Ciência e Tecnologia na pandemia

Imagem: Elyeser Szturm
Whatsapp
Facebook
Twitter
Instagram
Telegram

Por Eduardo Bicudo*

Os países que investem acima de 2% do PIB em pesquisa científica e desenvolvimento (tecnologia), com exceção dos EUA, têm lidado melhor com a pandemia.

Uma análise que busca relacionar enfrentamento da pandemia do coronavírus e o investimento de cada nação em Ciência e Tecnologia está sujeita a limitações e por esta razão deve ser vista com a devida cautela. Estabelecer correlações é útil para se observar fenômenos naturais. Todavia, nem sempre podemos estabelecer relações de causa e efeito a partir de tais correlações.

Para esta análise específica foi feito um recorte. Ou seja, foram nela incluídos os países que lideram o número de casos de infecção pelo Covid-19, acrescida do Brasil e da Estônia. O Brasil foi incluído para efeitos de comparação, levando-se em consideração que o Covid-19 se instalou no país mais tardiamente que nos outros países incluídos nesta análise. É importante enfatizar que não foram consideradas as diferenças de políticas de contenção adotadas pelos diferentes países incluídos nesta análise.

No entanto, não se pode ignorar o fato de que tais políticas de contenção possam ter sido determinantes para impedir a transmissão e expansão do Covid-19, ao menos nos estágios iniciais do contágio do vírus. A Estônia foi incluída na análise por ser um país, talvez único, onde a economia está praticamente toda voltada para a tecnologia digital e onde os serviços são ou podem ser fornecidos por via eletrônica. Noventa e nove porcento dos lares na Estônia dispõem de banda larga e o sistema educacional do país é líder mundial na utilização e desenvolvimento de tecnologias eletrônicas.

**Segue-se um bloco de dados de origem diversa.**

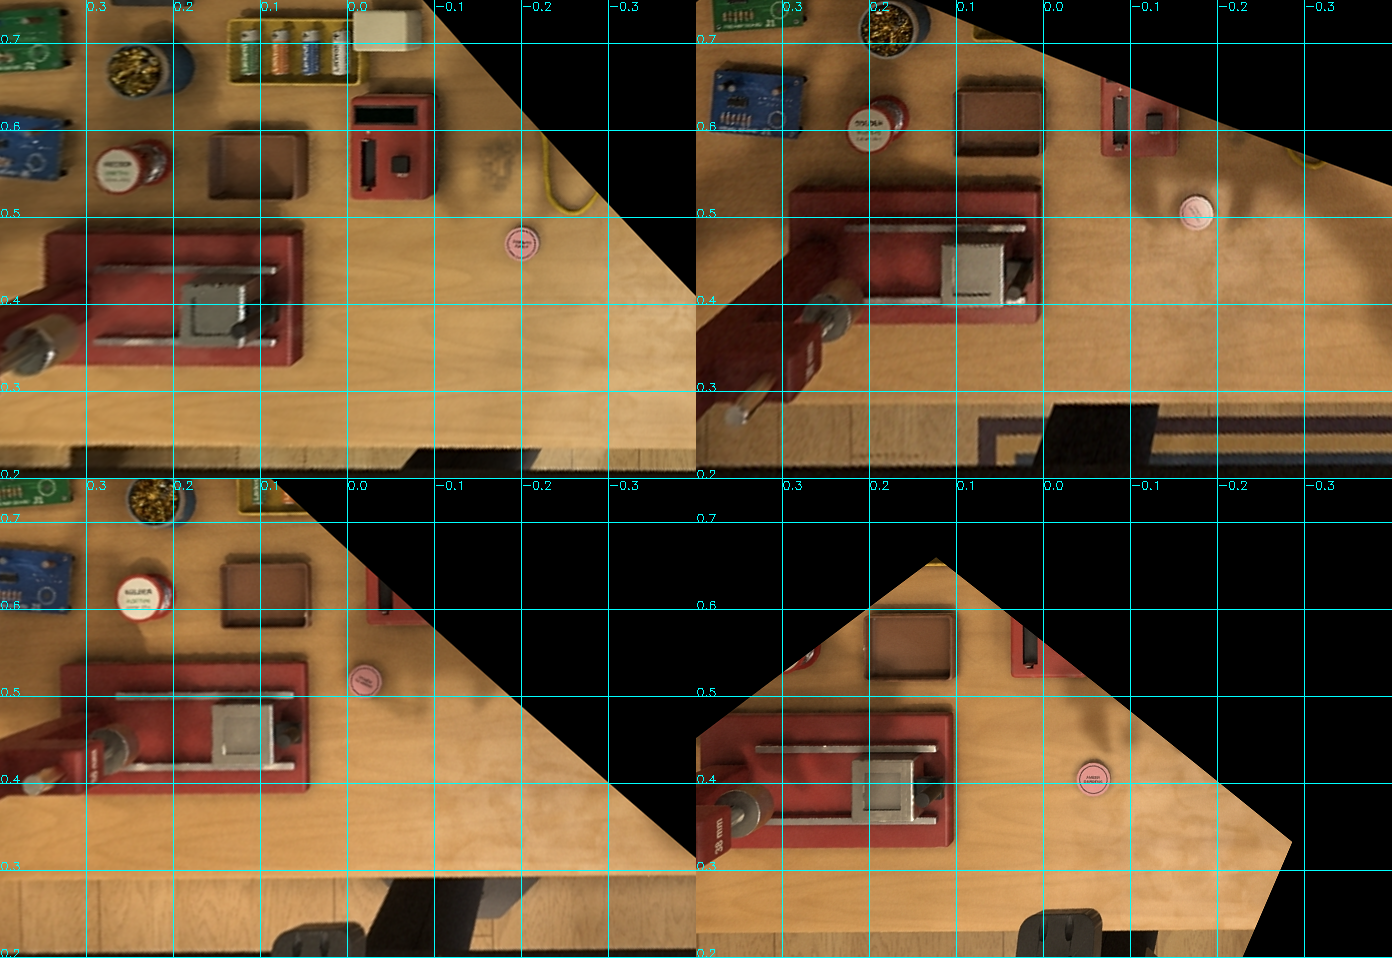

Posto isto, ao observarmos os dados da tabela, verificamos de pronto que em relação ao Covid-19, países que investem acima de 2% do PIB em pesquisa científica e desenvolvimento (tecnologia), com exceção dos EUA, têm lidado melhor com a pandemia. Com destaque, temos a Coréia do Sul e Alemanha, onde há uma forte correlação entre o percentual aplicado em ciência e tecnologia e o número reduzido de mortes devido ao Covid-19, 4,55% e 3,02%, e 158 e 560 mortes (até 30 de março de 2020), respectivamente. No caso específico da pandemia, isso se deve ao volume de testes efetuados. A Alemanha se aproxima da política adotada pela Coréia do Sul, que testa a população até nas ruas. Tal medida tem feito com que esses dois países alcançassem um índice de mortalidade da ordem de 1%. Na Itália, o índice é da ordem de 10%.

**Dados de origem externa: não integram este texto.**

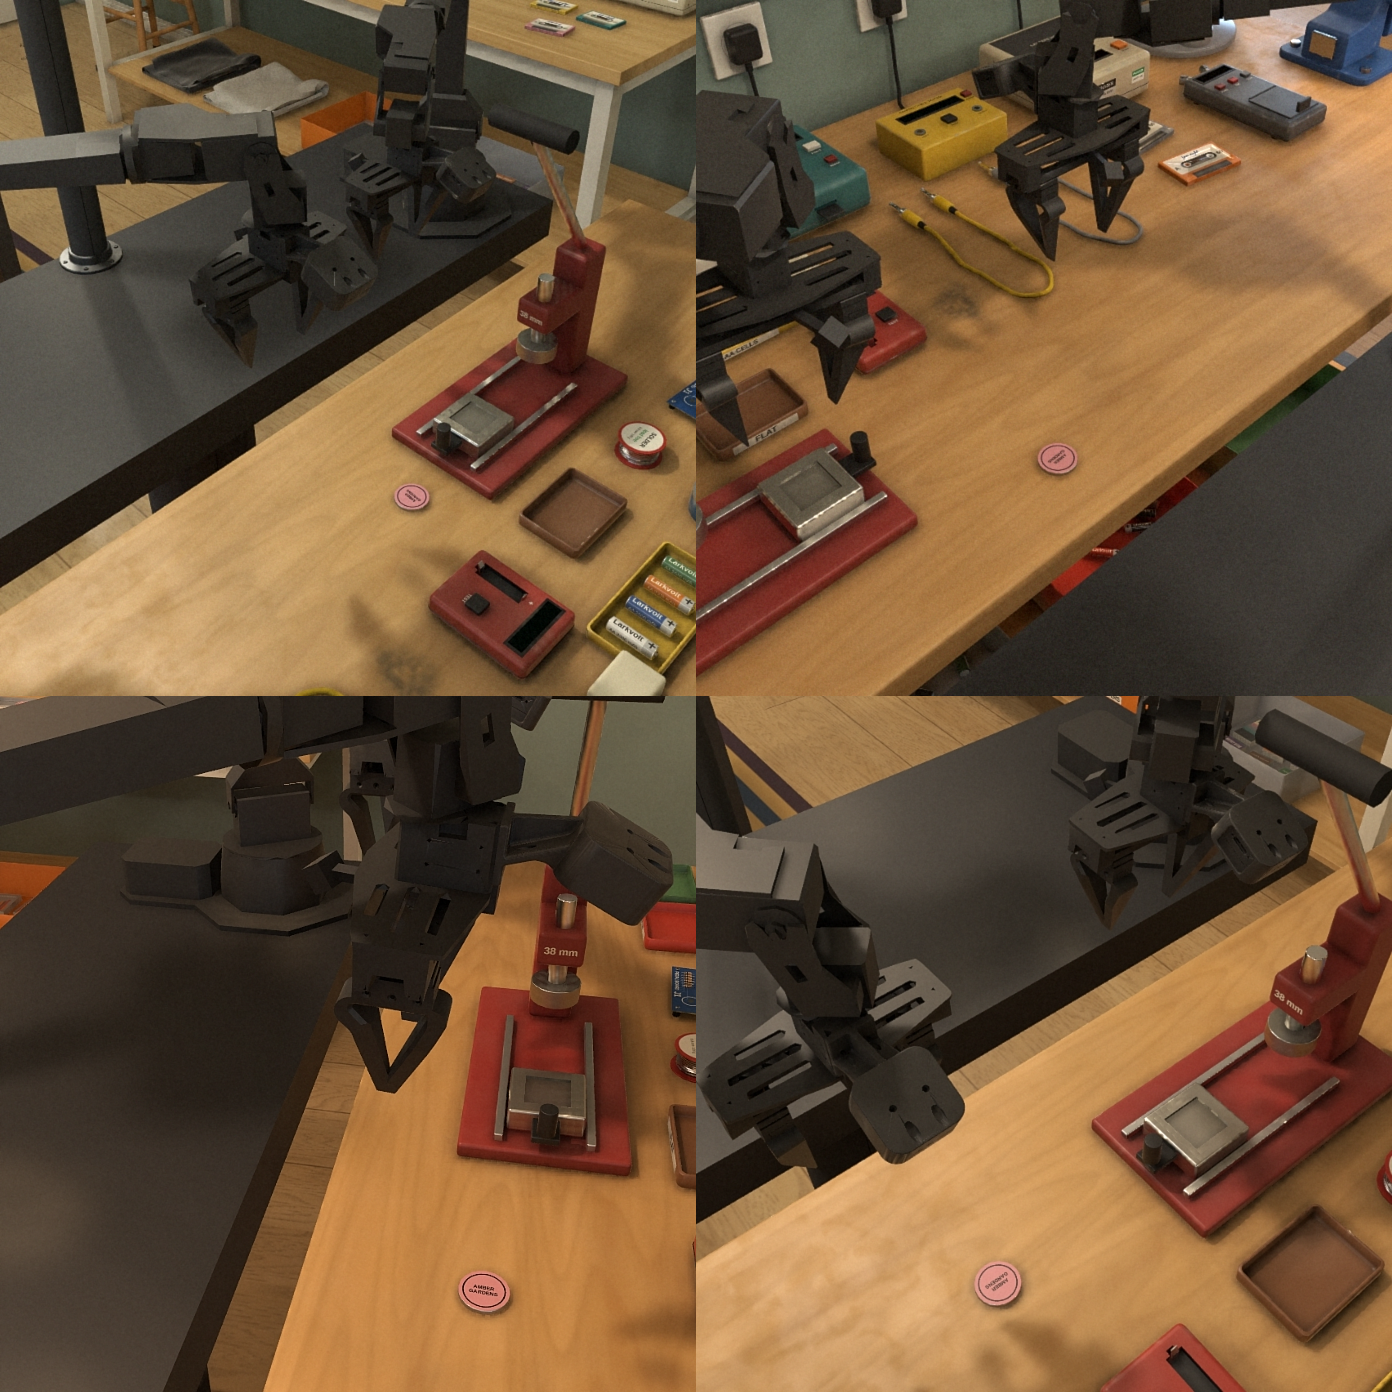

Por outro lado, Espanha e Itália, dentre os países considerados desenvolvidos, são aqueles que menos investem em ciência e tecnologia, 1,20% e 1,35% do PIB, respectivamente, e coincidentemente estão enfrentando maiores dificuldades para lidar com a pandemia. A Estônia, apesar de investir 1,32% do seu PIB em ciência e tecnologia, pelas razões já apontadas anteriormente, vem lidando muito melhor com a pandemia que Espanha e Itália.

O Brasil, em 2018, investiu em saúde 9,2% do PIB, percentual apenas abaixo de França (11,2%), Alemanha (11,2%) e EUA, com este último investindo o percentual mais elevado, 16,9%, dentre os países analisados. Dentre esses 4 países, França e Alemanha vêm até o momento lidando melhor com a pandemia que os EUA. O Brasil, talvez tenha ainda certo fôlego para lidar com a pandemia em razão da existência do SUS, o maior sistema de saúde público do mundo, o qual ainda não foi completamente desmantelado pelas políticas neoliberais que vêm sendo aplicadas desde 2016.

É interessante notar que apesar de Espanha, Itália e Coréia do Sul investirem praticamente o mesmo percentual do PIB em saúde, entre 8 e 9%, Coréia do Sul tem sido muito mais bem sucedida que Espanha e Itália no combate ao Covid-19. Irã e China, cujos percentuais do PIB aplicados em saúde são da ordem de 6,9% e 5,0%, respectivamente, também têm lidado melhor com a pandemia que Espanha e Itália. Chama a atenção os EUA, que apesar de investirem um percentual do PIB significativamente elevado, quase o dobro ou mais em relação aos demais países aqui analisados, está enfrentando muitas dificuldades para lidar com a pandemia.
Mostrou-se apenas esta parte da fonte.